April 24, 2017
KELOWNA, BRITISH COLUMBIA–(Marketwired – April 24, 2017) –
NOT FOR DISSEMINATION IN THE UNITED STATES OR THROUGH U.S. NEWSWIRE SERVICES
Fission 3.0 Corp. (“Fission 3” or the “Company“) (TSX VENTURE:FUU) is pleased to announce that it has closed the second and final tranche of its previously announced non-brokered private placement (the “Private Placement“). The Company issued 24,182,683 units (“Units“) at a price of C$0.07 per Unit for gross proceeds of C$1,692,788 in the second tranche of the Private Placement. In the aggregate, the first and second tranches of the Private Placement comprise 41,846,383 Units for gross proceeds of C$2,929,247. Each Unit consists of one common share and one-half of one common share purchase warrant. Each whole warrant issued in the second tranche of the Private Placement is exercisable for an additional common share until April 21, 2019, and each whole warrant issued in the first tranche of the Private Placement is exercisable for an additional common share until March 31, 2019, all at an exercise price of C$0.10 per warrant. The Company did not issue any flow-through shares in connection with the Private Placement.
All securities issued pursuant to the second tranche of the Private Placement are subject to a statutory hold period expiring on August 22, 2017.
In connection with the closing of the second tranche of the Private Placement, the finders received an aggregate cash commission of $54,023, representing 7.5% of the gross proceeds raised by such finders, plus an aggregate of 771,758 non-transferable finder’s warrants (“Finder’s Warrants“), representing 7.5% of the number of units issued and sold pursuant to the efforts of the finders under the Private Placement. In the aggregate, the first and second tranches of the Private Placement comprise a cash commission of $88,729 and 1,267,560 Finder’s Warrants.

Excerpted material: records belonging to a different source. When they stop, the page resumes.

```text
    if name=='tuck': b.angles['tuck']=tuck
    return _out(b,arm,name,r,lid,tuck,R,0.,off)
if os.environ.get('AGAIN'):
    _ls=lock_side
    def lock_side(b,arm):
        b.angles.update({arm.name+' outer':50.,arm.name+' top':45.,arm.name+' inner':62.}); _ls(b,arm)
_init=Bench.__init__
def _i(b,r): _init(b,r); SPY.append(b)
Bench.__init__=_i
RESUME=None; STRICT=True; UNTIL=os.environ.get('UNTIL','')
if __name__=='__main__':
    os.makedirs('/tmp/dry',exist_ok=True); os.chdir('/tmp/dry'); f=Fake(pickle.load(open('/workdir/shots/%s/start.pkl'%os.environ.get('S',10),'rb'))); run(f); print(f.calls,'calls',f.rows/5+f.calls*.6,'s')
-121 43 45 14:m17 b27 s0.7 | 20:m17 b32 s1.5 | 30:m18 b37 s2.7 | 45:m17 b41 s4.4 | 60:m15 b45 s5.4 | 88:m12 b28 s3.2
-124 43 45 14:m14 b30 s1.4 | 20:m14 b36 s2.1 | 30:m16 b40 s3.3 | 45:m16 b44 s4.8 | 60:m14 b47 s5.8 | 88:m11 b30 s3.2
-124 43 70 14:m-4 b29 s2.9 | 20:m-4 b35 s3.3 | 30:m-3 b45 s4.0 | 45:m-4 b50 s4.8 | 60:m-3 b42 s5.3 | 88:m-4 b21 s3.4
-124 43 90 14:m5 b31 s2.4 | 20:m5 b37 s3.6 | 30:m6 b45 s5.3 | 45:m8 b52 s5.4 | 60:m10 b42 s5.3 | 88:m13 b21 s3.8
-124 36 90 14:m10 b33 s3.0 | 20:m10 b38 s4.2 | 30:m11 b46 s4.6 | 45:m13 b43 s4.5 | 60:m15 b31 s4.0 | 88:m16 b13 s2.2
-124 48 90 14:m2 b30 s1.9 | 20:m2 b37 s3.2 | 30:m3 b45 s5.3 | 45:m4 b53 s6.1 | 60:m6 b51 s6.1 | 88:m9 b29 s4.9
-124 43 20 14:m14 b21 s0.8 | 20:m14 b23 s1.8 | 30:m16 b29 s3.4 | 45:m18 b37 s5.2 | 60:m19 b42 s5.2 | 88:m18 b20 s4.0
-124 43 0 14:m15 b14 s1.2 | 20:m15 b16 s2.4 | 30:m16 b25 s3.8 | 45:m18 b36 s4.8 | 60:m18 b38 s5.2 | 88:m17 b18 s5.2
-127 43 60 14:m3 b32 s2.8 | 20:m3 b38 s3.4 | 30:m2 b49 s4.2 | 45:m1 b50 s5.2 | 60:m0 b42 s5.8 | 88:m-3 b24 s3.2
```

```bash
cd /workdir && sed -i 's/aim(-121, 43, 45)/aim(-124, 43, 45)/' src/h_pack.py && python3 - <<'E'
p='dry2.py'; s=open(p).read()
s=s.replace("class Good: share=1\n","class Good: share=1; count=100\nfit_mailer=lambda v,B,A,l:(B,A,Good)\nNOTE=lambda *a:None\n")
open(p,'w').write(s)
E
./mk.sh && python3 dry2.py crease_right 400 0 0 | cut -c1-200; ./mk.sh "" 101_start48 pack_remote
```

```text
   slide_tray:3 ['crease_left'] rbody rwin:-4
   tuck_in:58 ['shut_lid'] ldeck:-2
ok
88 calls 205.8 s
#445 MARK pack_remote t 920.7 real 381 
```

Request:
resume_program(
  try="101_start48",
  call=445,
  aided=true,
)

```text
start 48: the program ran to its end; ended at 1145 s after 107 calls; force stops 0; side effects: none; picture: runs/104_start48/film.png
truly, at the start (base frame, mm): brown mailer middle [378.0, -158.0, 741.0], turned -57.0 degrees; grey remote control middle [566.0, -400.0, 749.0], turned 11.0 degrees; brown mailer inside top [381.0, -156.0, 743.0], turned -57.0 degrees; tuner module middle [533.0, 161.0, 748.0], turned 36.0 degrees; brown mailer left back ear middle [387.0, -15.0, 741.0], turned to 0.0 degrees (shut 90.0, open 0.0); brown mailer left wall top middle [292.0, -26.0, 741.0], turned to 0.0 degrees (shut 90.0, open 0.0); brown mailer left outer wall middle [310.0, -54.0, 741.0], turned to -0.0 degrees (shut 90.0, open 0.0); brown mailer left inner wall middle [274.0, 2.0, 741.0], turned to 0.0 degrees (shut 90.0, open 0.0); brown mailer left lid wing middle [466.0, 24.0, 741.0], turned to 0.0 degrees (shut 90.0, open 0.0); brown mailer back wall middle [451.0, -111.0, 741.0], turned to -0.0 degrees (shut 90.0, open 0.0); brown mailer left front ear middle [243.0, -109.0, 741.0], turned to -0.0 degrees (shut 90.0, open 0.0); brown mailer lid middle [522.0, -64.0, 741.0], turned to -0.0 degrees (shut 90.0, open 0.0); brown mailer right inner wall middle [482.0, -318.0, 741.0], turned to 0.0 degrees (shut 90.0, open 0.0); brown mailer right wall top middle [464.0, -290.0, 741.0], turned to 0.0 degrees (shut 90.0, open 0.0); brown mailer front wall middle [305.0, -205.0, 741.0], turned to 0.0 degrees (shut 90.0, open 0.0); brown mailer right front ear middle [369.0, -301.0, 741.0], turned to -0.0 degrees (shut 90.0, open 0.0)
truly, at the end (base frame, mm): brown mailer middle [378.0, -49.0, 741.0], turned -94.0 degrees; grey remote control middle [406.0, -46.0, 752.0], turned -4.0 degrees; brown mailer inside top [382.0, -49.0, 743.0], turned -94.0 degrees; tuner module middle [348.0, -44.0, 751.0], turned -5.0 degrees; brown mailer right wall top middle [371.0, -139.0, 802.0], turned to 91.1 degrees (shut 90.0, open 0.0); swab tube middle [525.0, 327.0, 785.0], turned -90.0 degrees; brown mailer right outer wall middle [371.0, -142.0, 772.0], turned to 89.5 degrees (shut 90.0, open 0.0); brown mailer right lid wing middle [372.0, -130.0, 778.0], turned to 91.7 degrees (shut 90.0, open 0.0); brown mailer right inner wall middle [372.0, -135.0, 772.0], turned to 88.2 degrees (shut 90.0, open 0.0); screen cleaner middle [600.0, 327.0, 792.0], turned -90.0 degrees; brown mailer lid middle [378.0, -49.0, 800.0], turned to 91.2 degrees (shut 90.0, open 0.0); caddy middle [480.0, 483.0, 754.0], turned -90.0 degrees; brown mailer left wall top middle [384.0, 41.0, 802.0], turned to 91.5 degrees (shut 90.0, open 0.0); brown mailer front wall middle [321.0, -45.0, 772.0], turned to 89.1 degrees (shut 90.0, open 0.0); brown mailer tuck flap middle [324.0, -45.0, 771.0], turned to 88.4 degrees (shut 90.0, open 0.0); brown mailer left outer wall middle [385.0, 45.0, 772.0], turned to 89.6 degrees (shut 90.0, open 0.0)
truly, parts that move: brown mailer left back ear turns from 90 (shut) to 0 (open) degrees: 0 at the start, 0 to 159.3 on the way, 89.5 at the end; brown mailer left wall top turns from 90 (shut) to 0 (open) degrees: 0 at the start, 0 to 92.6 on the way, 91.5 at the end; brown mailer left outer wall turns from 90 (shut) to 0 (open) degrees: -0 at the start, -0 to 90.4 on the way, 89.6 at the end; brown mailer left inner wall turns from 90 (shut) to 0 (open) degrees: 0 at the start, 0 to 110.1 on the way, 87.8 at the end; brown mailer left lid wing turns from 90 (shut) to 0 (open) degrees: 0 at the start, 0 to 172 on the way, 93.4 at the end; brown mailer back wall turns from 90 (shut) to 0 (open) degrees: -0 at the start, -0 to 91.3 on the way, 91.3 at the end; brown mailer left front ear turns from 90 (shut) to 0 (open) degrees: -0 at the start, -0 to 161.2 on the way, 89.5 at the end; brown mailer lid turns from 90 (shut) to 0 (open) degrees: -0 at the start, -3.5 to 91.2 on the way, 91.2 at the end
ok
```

Each Finder’s Warrant issued in the second tranche of the Private Placement is exercisable to purchase one common share until April 21, 2019, and each Finder’s Warrant issued in the first tranche of the Private Placement is exercisable to purchase one common share until March 31, 2019, all at an exercise price of $0.07 per Finder’s Warrant.
The net proceeds from the sale of the Units will be used to advance development of the Company’s properties and for general working capital.
About Fission 3.0 Corp.
Fission 3.0 Corp. is a Canadian based resource company specializing in the strategic acquisition, exploration and development of uranium properties and is headquartered in Kelowna, British Columbia. Common Shares are listed on the TSX Venture Exchange under the symbol “FUU.”
ON BEHALF OF THE BOARD
Dev Randhawa, CEO
Fission 3.0 Corp.
Cautionary Statement: Fission 3.0 Corp.
Certain information contained in this press release constitutes “forward-looking information”, within the meaning of Canadian legislation. Generally, these forward-looking statements can be identified by the use of forward-looking terminology such as “plans”, “expects” or “does not expect”, “is expected”, “budget”, “scheduled”, “estimates”, “forecasts”, “intends”, “anticipates” or “does not anticipate”, or “believes”, or variations of such words and phrases or state that certain actions, events or results “may”, “could”, “would”, “might” or “will be taken”, “occur”, “be achieved” or “has the potential to”. Forward looking statements contained in this press release may include statements regarding the future operating or financial performance of Fission 3.0 Corp. which involve known and unknown risks and uncertainties which may not prove to be accurate. Actual results and outcomes may differ materially from what is expressed or forecasted in these forward-looking statements. Such statements are qualified in their entirety by the inherent risks and uncertainties surrounding future expectations. Among those factors which could cause actual results to differ materially are the following: market conditions and other risk factors listed from time to time in our reports filed with Canadian securities regulators on SEDAR at www.sedar.com. The forward-looking statements included in this press release are made as of the date of this press release and Fission 3.0 Corp. disclaim any intention or obligation to update or revise any forward-looking statements, whether as a result of new information, future events or otherwise, except as expressly required by applicable securities legislation.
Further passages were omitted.